2. Il ressort des pièces du dossier par une décision du 21 mars 2022, régulièrement notifiée le 1er avril suivant, le ministre des armées a retiré la décision du 23 février 2022. Le retrait de cette décision est intervenu antérieurement à l’enregistrement de la requête le 25 avril 2022 au greffe du tribunal administratif de Versailles. Cette décision est devenue définitive, faute d’avoir été contestée dans le délai de recours contentieux. Dès lors, ainsi que le fait valoir le ministre des armées en défense, les conclusions de Mme A tendant à l’annulation de la décision du 23 février 2022, qui avait été retirée avant l’introduction de sa requête, sont irrecevables.
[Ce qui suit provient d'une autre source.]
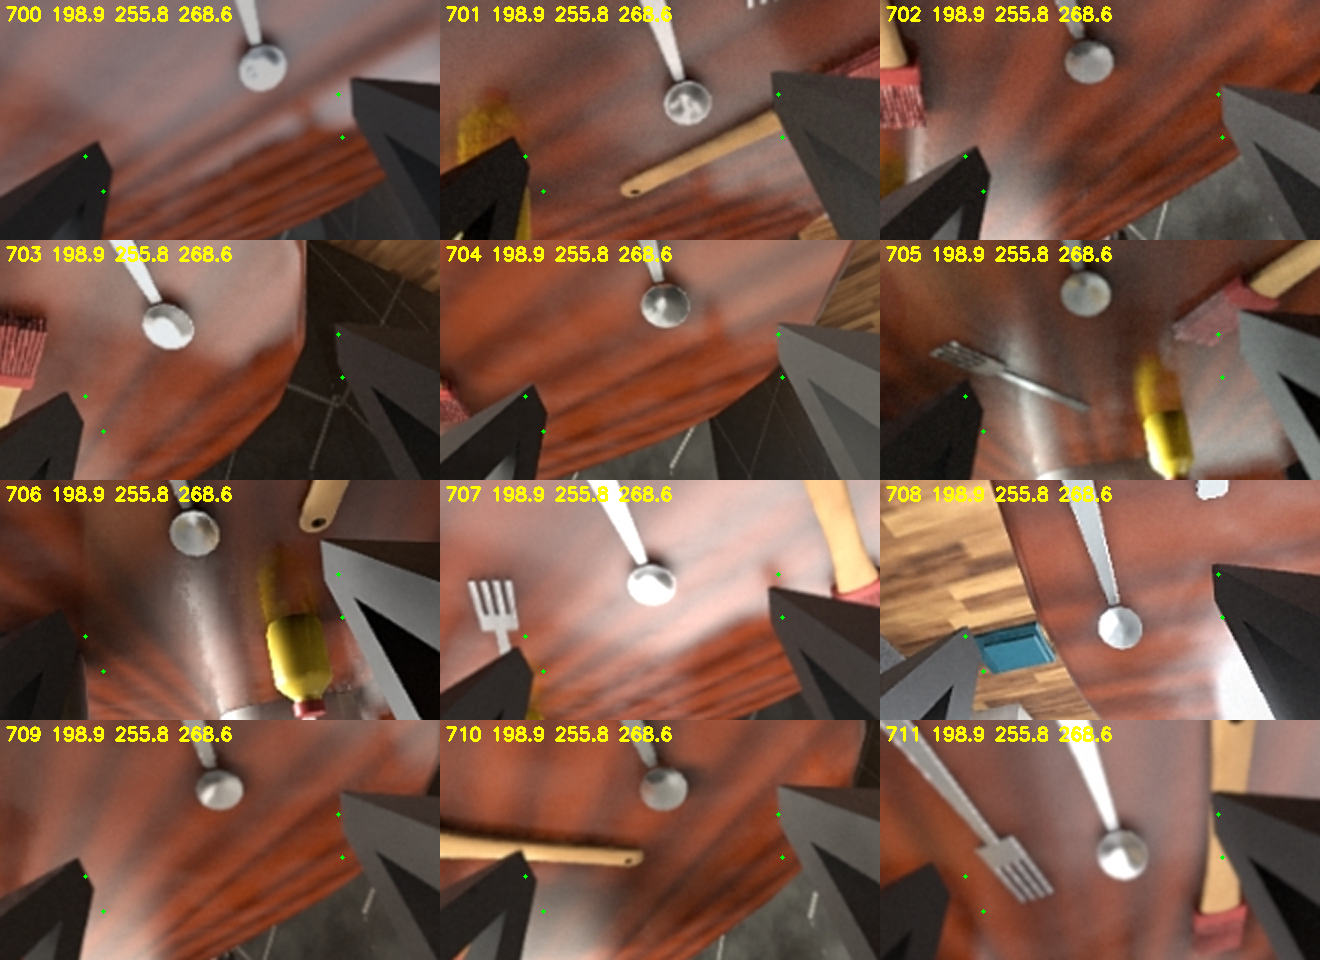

Par suite, ses conclusions à fin d’annulation doivent être rejetées ainsi que, par voie de conséquence, ses conclusions à fin d’injonction et celles au titre de l’article L. 761-1 du code de justice administrative.
DÉCIDE :
Article 1er : La requête de Mme A née C est rejetée.
Article 2 : Le présent jugement sera notifié à Mme B A née C et au ministre des armées.
Délibéré après l’audience du 6 février 2025 à laquelle siégeaient :
M. Thobaty, président,
M. Bourragué, premier conseiller,
Mme Goudenèche, conseillère,
assistés de Mme Nimax, greffière.
Rendu public par mise à disposition au greffe le 27 février 2025.
Le rapporteur,
signé
S. BourraguéLe président,
signé
G. Thobaty
La greffière,
signé
S. Nimax
La République mande et ordonne au ministre des armées en ce qui le concerne ou à tous commissaires de justice à ce requis en ce qui concerne les voies de droit commun, contre les parties privées, de pourvoir à l’exécution de la présente décision.